Above: An example of a graphic facilitation from a world cafe event hosted by the UC Santa Cruz Common Ground Center with Mark Lakeman of City Repair Project and reflexive graphics professional Giselle Chow. You can hire professional graphic facilitators or find someone in your guild community who is creative and willing to capture the ideas shared in a visually interesting way.
The harvest for our world cafe included many of the bulleted ideas shared in the above sections. Some elements of the harvest included identifying some next steps that individuals were going to take for the next meeting, and others included general ideas that we can revisit as the guild continues to meet.
One take-away for us as organizers is that it’s okay for one of our first goals to be simply developing a sense of community, connectedness, and trust within our guild. If we can get to know each other, share skills and ideas, and feel a sense of shared purpose in a general way, when we identify major projects or political issues to take on as a guild, we will be more likely to succeed in our work.
At the end of the harvest, thank everyone for attending and let them know how they can stay connected, when the next meeting is, how to sign up for the email list if they haven’t already, and what they can do to help you clean up the space before they leave.
Where to from here?
Once you’ve hosted your first world cafe with your permaculture guild, keep the momentum going and identify your next steps as soon as possible so that you can communicate the agenda for the next meeting with the guild members. What came out of the world cafe that feels worth exploring in more depth next meeting? How will you format the next meeting? Who will facilitate? What lessons did you learn at the first meeting that can make future meetings even better?
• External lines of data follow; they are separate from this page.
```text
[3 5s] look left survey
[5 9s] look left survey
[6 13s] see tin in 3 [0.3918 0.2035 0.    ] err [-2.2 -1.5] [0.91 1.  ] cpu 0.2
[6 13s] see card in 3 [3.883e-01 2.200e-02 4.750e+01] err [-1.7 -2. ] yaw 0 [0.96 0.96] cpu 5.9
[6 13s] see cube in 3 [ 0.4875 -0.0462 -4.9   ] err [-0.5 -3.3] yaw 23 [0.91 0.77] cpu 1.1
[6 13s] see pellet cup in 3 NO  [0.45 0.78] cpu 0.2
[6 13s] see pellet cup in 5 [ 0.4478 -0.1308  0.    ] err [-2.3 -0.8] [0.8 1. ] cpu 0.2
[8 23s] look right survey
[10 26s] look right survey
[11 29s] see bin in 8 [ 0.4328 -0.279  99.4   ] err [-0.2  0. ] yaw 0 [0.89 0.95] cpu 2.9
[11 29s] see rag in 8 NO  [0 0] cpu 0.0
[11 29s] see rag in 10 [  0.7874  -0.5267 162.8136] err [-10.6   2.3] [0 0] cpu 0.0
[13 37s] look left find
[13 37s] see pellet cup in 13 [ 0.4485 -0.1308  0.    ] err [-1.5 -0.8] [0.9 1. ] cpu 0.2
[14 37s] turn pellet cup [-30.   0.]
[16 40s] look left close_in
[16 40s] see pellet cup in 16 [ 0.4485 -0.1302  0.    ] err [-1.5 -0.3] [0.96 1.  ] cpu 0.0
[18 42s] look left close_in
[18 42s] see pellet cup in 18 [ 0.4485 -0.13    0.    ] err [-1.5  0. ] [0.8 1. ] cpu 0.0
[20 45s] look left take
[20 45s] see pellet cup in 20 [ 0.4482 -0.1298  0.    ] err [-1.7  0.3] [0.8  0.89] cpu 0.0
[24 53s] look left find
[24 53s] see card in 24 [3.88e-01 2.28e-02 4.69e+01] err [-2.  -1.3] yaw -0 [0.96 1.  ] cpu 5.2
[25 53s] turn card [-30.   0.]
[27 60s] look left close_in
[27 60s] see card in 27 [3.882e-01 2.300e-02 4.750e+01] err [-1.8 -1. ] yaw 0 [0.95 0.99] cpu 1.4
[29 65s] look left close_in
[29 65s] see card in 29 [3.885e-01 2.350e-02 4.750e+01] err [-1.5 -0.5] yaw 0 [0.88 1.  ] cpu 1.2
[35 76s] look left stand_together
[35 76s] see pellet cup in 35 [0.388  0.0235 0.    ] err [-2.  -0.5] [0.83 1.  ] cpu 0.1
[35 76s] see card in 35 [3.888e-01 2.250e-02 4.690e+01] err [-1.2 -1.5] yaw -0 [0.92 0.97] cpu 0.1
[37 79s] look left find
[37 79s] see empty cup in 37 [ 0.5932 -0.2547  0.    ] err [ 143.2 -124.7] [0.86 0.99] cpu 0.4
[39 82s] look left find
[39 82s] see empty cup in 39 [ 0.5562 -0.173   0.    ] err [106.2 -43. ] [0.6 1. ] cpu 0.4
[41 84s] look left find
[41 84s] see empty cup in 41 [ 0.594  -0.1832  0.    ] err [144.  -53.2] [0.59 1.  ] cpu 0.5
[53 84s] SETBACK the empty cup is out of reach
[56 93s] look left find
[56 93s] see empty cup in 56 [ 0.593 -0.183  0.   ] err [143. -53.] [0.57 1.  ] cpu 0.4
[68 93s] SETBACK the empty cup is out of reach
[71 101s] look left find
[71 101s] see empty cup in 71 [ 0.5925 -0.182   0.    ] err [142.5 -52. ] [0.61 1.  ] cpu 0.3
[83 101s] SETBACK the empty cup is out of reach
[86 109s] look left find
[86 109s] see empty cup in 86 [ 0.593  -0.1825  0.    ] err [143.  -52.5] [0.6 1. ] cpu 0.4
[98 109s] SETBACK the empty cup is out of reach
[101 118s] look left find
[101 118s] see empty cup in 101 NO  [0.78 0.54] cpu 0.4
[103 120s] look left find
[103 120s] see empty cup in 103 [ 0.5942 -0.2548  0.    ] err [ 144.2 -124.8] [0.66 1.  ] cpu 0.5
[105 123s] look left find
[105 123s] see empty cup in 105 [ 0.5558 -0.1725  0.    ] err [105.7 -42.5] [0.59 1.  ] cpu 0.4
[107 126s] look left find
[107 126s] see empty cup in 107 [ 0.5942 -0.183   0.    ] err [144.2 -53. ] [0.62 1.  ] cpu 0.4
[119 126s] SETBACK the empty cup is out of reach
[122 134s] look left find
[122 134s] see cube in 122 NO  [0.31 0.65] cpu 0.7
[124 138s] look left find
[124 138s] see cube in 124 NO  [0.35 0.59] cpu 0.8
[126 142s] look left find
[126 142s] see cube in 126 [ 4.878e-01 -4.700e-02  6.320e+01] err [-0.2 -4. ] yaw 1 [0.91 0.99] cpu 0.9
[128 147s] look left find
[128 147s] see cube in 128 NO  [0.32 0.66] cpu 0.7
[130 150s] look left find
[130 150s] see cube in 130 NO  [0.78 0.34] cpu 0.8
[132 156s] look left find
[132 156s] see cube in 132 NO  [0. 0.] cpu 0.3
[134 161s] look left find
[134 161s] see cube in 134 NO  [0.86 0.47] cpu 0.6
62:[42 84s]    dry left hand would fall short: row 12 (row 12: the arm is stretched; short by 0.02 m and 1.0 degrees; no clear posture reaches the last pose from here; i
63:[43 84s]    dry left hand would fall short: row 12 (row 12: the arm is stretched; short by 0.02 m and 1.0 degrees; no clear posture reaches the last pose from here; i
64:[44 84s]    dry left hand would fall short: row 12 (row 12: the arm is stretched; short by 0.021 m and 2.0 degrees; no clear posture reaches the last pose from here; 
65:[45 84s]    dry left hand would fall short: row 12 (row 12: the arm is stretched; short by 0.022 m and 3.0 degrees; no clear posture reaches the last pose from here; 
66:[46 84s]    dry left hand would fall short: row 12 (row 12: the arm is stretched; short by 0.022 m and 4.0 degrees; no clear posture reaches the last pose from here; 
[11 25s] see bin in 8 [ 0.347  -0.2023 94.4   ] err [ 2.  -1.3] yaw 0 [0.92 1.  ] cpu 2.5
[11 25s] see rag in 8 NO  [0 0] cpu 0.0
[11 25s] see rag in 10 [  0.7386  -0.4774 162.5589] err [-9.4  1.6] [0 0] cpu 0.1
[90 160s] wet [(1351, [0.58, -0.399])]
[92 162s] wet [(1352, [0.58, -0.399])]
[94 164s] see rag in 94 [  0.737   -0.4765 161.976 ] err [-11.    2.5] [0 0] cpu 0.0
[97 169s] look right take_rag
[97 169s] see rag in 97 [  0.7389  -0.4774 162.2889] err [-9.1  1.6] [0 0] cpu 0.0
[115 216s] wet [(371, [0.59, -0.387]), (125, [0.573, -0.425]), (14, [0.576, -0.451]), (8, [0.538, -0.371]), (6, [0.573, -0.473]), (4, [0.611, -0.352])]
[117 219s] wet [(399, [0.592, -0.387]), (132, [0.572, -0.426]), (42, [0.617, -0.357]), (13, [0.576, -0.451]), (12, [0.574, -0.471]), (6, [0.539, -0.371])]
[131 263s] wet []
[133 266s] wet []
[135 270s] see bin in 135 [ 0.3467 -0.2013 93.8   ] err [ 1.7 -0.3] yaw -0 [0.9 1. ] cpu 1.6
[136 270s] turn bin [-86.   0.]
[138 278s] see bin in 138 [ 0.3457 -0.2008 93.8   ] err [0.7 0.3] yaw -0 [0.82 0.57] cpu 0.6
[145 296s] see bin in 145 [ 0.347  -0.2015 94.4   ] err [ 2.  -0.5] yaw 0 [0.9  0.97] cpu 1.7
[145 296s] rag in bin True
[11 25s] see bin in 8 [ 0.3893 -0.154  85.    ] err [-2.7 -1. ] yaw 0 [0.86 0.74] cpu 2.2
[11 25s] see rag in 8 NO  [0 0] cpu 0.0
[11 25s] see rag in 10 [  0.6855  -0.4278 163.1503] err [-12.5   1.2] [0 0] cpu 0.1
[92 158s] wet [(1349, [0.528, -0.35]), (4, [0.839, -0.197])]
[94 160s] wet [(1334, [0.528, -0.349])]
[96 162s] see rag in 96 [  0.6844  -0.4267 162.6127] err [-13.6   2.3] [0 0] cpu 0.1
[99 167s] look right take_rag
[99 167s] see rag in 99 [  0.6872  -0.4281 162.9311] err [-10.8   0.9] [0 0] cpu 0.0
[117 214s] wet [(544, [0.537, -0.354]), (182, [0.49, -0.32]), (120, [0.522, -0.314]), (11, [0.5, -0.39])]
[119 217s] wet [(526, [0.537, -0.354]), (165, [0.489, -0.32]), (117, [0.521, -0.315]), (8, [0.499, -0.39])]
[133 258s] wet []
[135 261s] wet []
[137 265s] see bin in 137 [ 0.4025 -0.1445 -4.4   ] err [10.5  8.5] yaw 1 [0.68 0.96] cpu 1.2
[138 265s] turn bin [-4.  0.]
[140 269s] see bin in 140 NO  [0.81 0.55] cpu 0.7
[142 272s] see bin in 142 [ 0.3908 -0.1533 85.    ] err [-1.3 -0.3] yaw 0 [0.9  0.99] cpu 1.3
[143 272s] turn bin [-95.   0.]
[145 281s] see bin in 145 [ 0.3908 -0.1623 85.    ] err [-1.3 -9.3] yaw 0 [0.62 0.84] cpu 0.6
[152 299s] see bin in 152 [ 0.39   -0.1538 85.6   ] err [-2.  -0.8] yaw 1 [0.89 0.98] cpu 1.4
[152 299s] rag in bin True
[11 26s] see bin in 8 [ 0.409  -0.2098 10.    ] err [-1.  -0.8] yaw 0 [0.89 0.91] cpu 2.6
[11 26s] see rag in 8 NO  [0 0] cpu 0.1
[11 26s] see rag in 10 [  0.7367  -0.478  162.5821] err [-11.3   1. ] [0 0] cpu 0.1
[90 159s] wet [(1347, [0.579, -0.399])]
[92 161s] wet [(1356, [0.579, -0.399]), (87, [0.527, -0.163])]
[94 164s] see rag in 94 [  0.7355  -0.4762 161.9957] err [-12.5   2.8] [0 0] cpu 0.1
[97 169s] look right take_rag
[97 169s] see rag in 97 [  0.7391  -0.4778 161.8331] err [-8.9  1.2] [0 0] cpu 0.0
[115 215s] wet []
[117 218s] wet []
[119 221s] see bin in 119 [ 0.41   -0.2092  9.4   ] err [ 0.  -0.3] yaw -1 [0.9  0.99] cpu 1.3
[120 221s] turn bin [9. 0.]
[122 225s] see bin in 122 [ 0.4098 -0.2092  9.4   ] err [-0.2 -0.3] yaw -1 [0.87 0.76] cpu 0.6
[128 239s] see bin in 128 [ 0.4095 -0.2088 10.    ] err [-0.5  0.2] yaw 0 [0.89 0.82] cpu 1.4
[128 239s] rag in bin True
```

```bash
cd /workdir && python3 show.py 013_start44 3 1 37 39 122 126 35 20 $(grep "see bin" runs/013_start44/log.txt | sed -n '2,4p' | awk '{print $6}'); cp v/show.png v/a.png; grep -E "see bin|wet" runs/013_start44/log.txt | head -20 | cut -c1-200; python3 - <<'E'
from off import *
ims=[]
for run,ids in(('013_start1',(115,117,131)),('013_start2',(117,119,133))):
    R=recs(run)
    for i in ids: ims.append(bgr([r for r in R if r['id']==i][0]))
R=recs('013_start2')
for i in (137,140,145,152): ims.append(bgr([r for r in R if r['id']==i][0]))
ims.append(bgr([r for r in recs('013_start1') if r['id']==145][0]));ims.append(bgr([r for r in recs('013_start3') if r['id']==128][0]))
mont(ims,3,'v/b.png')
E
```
For the March Santa Cruz Permaculture Guild meeting on Wednesday, March 7, at 6:30pm at the Live Oak Grange, we will be utilizing another meeting facilitation technique called Open Space Technology. Similar to the World Cafe, it involves folks breaking into smaller groups, but instead of the facilitators identifying questions in advance, the attendees of the meeting choose topics to discuss. It allows participants to co-create the agenda and then select which sessions and topics they want to discuss. After our March meeting, we’ll write a meeting report and article about how you can host an Open Space with your guild! OpenSpaceWorld.org has some more information and resources about Open Space Technology if you’re curious about that process.
If you live near Santa Cruz and want to get involved with our permaculture guild, please join our Facebook group and/or email list. You can mark your calendar with the upcoming meeting dates for 2018 listed on our website here and RSVP on the March meeting Facebook event page here.
If you’re inspired to host a world cafe in your community–for a permaculture guild meeting or any other kind of meeting–and you want additional support, please connect with us! We have worked with groups from 2 to 600 people, and from 60 minutes to 6 days, to design and host productive and energizing meetings. Our services include hosting World Cafe, Open Space Technology, and Council sessions, as well as a suite of other practices to suit any occasion or desired outcome. How might your organization, guild, or community host better and more productive meetings? Please contact us through our consultation inquiry form here.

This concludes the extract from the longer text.